As a teenage boy the “Diary of Anne Frank” was one of those books that was dear to me. Troubled and lonely, in Anne Frank I found some company. Somewhere in the book, there was this out of focus grey portrait of her, with her black hair and big eyes, a beautiful and funny face as far I can remember. Now, in a different form, Anne Frank’s portrait has come back to me. It turned into the picture of a self-confident young woman. As if she would be looking back at me with curiosity.

Though this young woman is nude she isn’t naked. She doesn’t turn into the object of my voyeuristic fantasies. Her gaze and the abstraction of the photograph protect her and protect me. We all know pornography and we know the images of naked dead bodies, heaped up to piles in the concentration camps. Here, this women, stays human and is not victimized through photography a second time. Dora Fobert is like us. We could have been her.
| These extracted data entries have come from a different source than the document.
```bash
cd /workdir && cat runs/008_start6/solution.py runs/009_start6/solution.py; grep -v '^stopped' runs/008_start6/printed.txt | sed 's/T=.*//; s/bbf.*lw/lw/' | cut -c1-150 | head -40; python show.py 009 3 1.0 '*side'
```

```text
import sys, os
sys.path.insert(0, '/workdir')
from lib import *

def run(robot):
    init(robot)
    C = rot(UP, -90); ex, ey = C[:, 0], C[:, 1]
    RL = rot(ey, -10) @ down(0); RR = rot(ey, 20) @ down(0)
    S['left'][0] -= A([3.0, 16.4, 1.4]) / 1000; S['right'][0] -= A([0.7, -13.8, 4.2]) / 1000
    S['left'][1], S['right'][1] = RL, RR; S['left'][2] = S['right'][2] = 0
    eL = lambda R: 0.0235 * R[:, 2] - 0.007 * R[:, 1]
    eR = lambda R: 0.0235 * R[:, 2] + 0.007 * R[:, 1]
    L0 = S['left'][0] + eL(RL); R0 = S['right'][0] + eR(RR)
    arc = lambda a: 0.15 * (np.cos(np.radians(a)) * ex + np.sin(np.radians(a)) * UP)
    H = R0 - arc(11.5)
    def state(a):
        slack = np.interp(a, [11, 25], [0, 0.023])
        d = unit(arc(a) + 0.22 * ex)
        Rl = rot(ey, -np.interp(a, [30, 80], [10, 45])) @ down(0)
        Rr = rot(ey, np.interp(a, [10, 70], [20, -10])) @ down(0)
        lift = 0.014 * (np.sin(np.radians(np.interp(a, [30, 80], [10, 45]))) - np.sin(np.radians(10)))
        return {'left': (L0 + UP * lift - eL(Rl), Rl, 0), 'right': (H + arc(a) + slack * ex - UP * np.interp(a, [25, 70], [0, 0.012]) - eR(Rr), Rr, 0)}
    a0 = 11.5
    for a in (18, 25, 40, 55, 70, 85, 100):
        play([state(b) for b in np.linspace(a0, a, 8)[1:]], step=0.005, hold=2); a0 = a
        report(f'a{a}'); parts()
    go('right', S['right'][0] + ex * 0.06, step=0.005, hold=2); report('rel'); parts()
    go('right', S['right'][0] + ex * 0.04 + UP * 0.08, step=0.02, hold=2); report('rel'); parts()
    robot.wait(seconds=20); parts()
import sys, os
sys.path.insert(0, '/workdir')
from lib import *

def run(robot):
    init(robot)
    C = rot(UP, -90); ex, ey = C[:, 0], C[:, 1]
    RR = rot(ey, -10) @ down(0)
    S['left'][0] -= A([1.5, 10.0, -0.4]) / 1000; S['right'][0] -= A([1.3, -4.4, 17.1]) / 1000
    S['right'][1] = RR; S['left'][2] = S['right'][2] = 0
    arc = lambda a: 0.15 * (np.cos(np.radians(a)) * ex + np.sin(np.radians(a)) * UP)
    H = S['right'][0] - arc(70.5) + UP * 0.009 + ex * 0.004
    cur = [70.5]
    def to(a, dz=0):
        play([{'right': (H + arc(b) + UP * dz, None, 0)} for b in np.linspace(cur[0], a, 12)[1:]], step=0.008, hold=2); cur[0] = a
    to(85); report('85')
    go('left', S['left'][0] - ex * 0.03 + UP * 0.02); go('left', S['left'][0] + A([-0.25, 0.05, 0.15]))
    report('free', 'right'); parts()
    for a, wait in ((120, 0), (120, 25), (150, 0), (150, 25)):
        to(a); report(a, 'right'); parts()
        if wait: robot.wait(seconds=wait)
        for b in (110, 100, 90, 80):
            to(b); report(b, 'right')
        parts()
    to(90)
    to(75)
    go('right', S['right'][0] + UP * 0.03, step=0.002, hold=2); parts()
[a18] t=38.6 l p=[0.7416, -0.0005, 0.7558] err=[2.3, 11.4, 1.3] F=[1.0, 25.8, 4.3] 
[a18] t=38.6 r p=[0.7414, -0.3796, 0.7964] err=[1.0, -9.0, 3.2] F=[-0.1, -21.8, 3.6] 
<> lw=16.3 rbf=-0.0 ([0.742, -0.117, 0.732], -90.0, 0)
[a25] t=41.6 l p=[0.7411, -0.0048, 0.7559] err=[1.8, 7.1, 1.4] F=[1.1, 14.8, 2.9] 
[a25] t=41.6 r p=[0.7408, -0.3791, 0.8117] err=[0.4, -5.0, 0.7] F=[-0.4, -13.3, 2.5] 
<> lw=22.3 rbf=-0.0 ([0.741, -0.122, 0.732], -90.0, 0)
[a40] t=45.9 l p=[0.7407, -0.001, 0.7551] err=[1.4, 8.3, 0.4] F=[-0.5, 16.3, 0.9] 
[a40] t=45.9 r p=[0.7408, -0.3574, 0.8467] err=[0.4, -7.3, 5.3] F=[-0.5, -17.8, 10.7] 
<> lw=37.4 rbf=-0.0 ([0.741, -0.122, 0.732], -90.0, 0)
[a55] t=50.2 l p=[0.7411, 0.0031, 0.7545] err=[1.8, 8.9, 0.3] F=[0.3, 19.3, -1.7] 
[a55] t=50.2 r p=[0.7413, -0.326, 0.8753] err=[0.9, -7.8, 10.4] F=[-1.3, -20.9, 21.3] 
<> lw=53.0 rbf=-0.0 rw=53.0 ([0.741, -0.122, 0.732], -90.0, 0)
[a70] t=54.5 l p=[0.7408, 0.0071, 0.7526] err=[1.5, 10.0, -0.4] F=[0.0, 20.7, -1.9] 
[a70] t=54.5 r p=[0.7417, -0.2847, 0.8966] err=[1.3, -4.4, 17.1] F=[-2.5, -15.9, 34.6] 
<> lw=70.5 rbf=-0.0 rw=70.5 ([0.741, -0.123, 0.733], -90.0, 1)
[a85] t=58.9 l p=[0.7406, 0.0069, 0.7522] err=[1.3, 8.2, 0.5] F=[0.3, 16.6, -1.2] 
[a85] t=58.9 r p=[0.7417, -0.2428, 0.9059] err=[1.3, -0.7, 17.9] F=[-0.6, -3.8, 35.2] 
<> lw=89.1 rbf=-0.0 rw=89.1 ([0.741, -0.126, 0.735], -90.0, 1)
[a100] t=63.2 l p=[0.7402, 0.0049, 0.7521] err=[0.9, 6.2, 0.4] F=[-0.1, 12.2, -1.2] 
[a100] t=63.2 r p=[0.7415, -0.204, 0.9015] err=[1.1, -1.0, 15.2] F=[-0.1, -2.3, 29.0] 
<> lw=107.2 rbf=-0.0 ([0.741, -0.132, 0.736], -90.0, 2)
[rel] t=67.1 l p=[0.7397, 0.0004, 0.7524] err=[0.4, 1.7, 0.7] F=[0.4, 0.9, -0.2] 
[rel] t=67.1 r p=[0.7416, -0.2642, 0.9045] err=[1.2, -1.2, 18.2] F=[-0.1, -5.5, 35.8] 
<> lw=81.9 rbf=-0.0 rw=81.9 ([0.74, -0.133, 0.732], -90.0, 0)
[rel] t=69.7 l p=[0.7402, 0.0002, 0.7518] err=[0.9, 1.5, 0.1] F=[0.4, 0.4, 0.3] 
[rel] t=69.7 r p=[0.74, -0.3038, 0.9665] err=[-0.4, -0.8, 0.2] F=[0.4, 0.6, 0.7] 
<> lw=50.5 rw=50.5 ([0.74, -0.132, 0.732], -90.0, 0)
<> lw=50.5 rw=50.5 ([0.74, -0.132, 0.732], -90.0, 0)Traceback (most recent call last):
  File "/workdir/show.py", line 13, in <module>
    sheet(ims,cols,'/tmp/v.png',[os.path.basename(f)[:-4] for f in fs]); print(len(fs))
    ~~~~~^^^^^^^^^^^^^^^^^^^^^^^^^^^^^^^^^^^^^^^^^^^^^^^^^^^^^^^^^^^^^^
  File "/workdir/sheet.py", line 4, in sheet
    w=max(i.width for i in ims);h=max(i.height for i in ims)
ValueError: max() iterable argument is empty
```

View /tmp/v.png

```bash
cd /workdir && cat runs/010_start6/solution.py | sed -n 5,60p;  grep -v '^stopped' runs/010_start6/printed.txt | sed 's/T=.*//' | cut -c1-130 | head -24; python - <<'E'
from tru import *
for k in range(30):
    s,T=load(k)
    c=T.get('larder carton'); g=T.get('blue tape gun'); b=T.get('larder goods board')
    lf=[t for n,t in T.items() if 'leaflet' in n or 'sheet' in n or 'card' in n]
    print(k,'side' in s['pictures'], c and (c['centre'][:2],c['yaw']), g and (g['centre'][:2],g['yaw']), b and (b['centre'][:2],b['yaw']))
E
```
But now I have reached the turning point of this story that is actually told by the artist duo Adam Broomberg & Oliver Chanarin. Though, Dora Fobert has been a real life person, this particular narrative and this particular image is an invention by the two of them. The fact is hidden on their website, and is hard to be found in the Internet buzz. Broomberg & Chanarin are playing a virtuous game. They are walking through a minefield hoping to provoke an explosion. Some diehard Nazis, supported by a few historians, still deny the existence of extermination camps. The story told by Anne Frank is still sometimes called a fraud. Let these diehards call the story about Dora Fobert also a lie.

But even if the tale that is told here is fictional, it is still a true attempt to tell the story of life, and death, the story of hopes and longing. A story that in fact took place in thousands of variations, most of them never have been told. And yes, photographs do need the company of words if they are supposed to be more than ambiguous fantasies about reality. Here history arrested between the covers of dusty books turns alive again.



I wrote this post for Mark Alice Durant, who published it on his blog “saintlucy under the column “ONE PICTURE/ONE PARAGRAPH”. I took Mark Alice Durants´s offer to participate in his project as a compliment, and also as a matter of trust….he knows that my English is quite rudimentary, and he didn´t know what he would get. For me it was fun to think about the picture to talk about, and it was also quite an experience for me to write under this given set of rules about a piece of art that has as many facets as the picture story by Broomberg & Chanarin.